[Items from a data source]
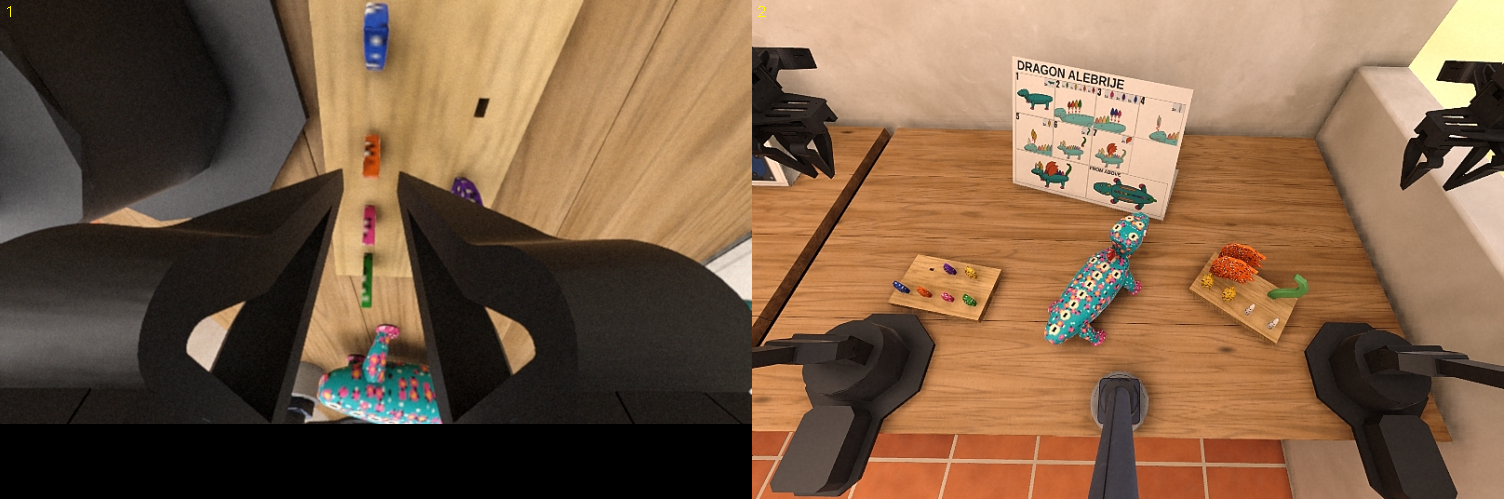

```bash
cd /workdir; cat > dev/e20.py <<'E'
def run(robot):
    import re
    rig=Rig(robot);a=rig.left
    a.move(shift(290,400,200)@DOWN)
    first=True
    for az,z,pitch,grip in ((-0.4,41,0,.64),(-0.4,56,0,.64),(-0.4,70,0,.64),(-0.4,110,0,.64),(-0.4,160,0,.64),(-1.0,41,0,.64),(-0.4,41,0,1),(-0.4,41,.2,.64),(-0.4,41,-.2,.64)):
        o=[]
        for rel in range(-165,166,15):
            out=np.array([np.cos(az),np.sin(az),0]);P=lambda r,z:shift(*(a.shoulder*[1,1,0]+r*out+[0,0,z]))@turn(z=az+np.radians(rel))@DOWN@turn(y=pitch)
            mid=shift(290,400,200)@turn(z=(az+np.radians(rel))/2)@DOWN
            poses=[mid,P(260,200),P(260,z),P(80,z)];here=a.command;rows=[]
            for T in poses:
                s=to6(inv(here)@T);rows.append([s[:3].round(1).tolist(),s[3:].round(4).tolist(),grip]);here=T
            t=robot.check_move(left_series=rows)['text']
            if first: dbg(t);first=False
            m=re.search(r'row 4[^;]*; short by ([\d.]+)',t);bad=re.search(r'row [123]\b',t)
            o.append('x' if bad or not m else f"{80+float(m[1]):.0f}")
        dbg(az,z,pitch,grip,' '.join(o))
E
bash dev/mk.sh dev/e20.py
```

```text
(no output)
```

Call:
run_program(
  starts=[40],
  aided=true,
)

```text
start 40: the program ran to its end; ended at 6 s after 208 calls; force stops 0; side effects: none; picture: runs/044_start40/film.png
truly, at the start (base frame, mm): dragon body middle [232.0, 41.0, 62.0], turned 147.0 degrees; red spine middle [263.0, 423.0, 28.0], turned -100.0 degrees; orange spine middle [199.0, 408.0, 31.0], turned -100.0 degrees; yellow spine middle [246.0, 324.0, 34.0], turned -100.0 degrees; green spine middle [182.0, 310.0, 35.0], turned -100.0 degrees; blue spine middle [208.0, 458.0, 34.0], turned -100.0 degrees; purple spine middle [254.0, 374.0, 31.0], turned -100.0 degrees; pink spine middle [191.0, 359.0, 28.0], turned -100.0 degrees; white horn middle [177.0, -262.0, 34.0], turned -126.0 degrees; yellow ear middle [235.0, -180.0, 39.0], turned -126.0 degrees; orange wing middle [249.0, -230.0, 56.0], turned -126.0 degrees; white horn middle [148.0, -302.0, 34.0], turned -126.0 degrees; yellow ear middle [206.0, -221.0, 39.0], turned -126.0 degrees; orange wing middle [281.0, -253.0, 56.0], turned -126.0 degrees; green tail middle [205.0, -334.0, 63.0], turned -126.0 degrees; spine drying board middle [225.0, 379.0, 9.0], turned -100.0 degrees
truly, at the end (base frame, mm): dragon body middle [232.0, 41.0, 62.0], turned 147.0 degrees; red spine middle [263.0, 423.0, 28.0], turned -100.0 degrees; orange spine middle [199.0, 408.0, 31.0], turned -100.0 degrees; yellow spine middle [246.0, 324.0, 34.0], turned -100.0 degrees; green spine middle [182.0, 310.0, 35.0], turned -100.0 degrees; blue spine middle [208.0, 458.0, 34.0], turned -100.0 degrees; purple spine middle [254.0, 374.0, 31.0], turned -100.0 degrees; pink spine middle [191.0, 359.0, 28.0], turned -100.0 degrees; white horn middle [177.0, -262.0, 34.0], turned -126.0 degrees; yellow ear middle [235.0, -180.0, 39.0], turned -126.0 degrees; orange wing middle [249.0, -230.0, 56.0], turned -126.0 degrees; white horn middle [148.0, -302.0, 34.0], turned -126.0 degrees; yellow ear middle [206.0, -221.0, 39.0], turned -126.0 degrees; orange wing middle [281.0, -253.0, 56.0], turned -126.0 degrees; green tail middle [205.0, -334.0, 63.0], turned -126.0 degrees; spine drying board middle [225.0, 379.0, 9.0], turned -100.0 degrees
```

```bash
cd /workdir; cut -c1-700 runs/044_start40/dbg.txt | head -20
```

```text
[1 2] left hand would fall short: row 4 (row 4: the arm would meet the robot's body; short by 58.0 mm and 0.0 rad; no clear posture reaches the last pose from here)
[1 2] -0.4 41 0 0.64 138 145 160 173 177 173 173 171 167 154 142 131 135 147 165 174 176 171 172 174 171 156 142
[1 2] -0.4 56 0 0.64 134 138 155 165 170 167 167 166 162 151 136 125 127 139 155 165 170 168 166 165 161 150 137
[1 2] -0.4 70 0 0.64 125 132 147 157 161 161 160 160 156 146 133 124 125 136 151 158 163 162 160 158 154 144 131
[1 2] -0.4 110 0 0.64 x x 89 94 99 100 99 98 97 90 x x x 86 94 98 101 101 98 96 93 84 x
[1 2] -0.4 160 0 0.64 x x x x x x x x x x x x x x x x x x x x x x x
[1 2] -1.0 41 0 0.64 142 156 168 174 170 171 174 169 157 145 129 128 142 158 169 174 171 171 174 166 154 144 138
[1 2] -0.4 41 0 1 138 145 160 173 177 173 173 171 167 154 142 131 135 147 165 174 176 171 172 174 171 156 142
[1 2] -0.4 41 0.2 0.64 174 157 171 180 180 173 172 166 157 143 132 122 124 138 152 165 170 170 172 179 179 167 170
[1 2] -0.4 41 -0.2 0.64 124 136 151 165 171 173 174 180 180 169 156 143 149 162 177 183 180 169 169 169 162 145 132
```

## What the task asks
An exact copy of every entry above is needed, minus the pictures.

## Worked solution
```bash
cd /workdir; cat > dev/e20.py <<'E'
def run(robot):
    import re
    rig=Rig(robot);a=rig.left
    a.move(shift(290,400,200)@DOWN)
    first=True
    for az,z,pitch,grip in ((-0.4,41,0,.64),(-0.4,56,0,.64),(-0.4,70,0,.64),(-0.4,110,0,.64),(-0.4,160,0,.64),(-1.0,41,0,.64),(-0.4,41,0,1),(-0.4,41,.2,.64),(-0.4,41,-.2,.64)):
        o=[]
        for rel in range(-165,166,15):
            out=np.array([np.cos(az),np.sin(az),0]);P=lambda r,z:shift(*(a.shoulder*[1,1,0]+r*out+[0,0,z]))@turn(z=az+np.radians(rel))@DOWN@turn(y=pitch)
            mid=shift(290,400,200)@turn(z=(az+np.radians(rel))/2)@DOWN
            poses=[mid,P(260,200),P(260,z),P(80,z)];here=a.command;rows=[]
            for T in poses:
                s=to6(inv(here)@T);rows.append([s[:3].round(1).tolist(),s[3:].round(4).tolist(),grip]);here=T
            t=robot.check_move(left_series=rows)['text']
            if first: dbg(t);first=False
            m=re.search(r'row 4[^;]*; short by ([\d.]+)',t);bad=re.search(r'row [123]\b',t)
            o.append('x' if bad or not m else f"{80+float(m[1]):.0f}")
        dbg(az,z,pitch,grip,' '.join(o))
E
bash dev/mk.sh dev/e20.py
```

```text
(no output)
```

Call:
run_program(
  starts=[40],
  aided=true,
)

```text
start 40: the program ran to its end; ended at 6 s after 208 calls; force stops 0; side effects: none; picture: runs/044_start40/film.png
truly, at the start (base frame, mm): dragon body middle [232.0, 41.0, 62.0], turned 147.0 degrees; red spine middle [263.0, 423.0, 28.0], turned -100.0 degrees; orange spine middle [199.0, 408.0, 31.0], turned -100.0 degrees; yellow spine middle [246.0, 324.0, 34.0], turned -100.0 degrees; green spine middle [182.0, 310.0, 35.0], turned -100.0 degrees; blue spine middle [208.0, 458.0, 34.0], turned -100.0 degrees; purple spine middle [254.0, 374.0, 31.0], turned -100.0 degrees; pink spine middle [191.0, 359.0, 28.0], turned -100.0 degrees; white horn middle [177.0, -262.0, 34.0], turned -126.0 degrees; yellow ear middle [235.0, -180.0, 39.0], turned -126.0 degrees; orange wing middle [249.0, -230.0, 56.0], turned -126.0 degrees; white horn middle [148.0, -302.0, 34.0], turned -126.0 degrees; yellow ear middle [206.0, -221.0, 39.0], turned -126.0 degrees; orange wing middle [281.0, -253.0, 56.0], turned -126.0 degrees; green tail middle [205.0, -334.0, 63.0], turned -126.0 degrees; spine drying board middle [225.0, 379.0, 9.0], turned -100.0 degrees
truly, at the end (base frame, mm): dragon body middle [232.0, 41.0, 62.0], turned 147.0 degrees; red spine middle [263.0, 423.0, 28.0], turned -100.0 degrees; orange spine middle [199.0, 408.0, 31.0], turned -100.0 degrees; yellow spine middle [246.0, 324.0, 34.0], turned -100.0 degrees; green spine middle [182.0, 310.0, 35.0], turned -100.0 degrees; blue spine middle [208.0, 458.0, 34.0], turned -100.0 degrees; purple spine middle [254.0, 374.0, 31.0], turned -100.0 degrees; pink spine middle [191.0, 359.0, 28.0], turned -100.0 degrees; white horn middle [177.0, -262.0, 34.0], turned -126.0 degrees; yellow ear middle [235.0, -180.0, 39.0], turned -126.0 degrees; orange wing middle [249.0, -230.0, 56.0], turned -126.0 degrees; white horn middle [148.0, -302.0, 34.0], turned -126.0 degrees; yellow ear middle [206.0, -221.0, 39.0], turned -126.0 degrees; orange wing middle [281.0, -253.0, 56.0], turned -126.0 degrees; green tail middle [205.0, -334.0, 63.0], turned -126.0 degrees; spine drying board middle [225.0, 379.0, 9.0], turned -100.0 degrees
```

```bash
cd /workdir; cut -c1-700 runs/044_start40/dbg.txt | head -20
```

```text
[1 2] left hand would fall short: row 4 (row 4: the arm would meet the robot's body; short by 58.0 mm and 0.0 rad; no clear posture reaches the last pose from here)
[1 2] -0.4 41 0 0.64 138 145 160 173 177 173 173 171 167 154 142 131 135 147 165 174 176 171 172 174 171 156 142
[1 2] -0.4 56 0 0.64 134 138 155 165 170 167 167 166 162 151 136 125 127 139 155 165 170 168 166 165 161 150 137
[1 2] -0.4 70 0 0.64 125 132 147 157 161 161 160 160 156 146 133 124 125 136 151 158 163 162 160 158 154 144 131
[1 2] -0.4 110 0 0.64 x x 89 94 99 100 99 98 97 90 x x x 86 94 98 101 101 98 96 93 84 x
[1 2] -0.4 160 0 0.64 x x x x x x x x x x x x x x x x x x x x x x x
[1 2] -1.0 41 0 0.64 142 156 168 174 170 171 174 169 157 145 129 128 142 158 169 174 171 171 174 166 154 144 138
[1 2] -0.4 41 0 1 138 145 160 173 177 173 173 171 167 154 142 131 135 147 165 174 176 171 172 174 171 156 142
[1 2] -0.4 41 0.2 0.64 174 157 171 180 180 173 172 166 157 143 132 122 124 138 152 165 170 170 172 179 179 167 170
[1 2] -0.4 41 -0.2 0.64 124 136 151 165 171 173 174 180 180 169 156 143 149 162 177 183 180 169 169 169 162 145 132
```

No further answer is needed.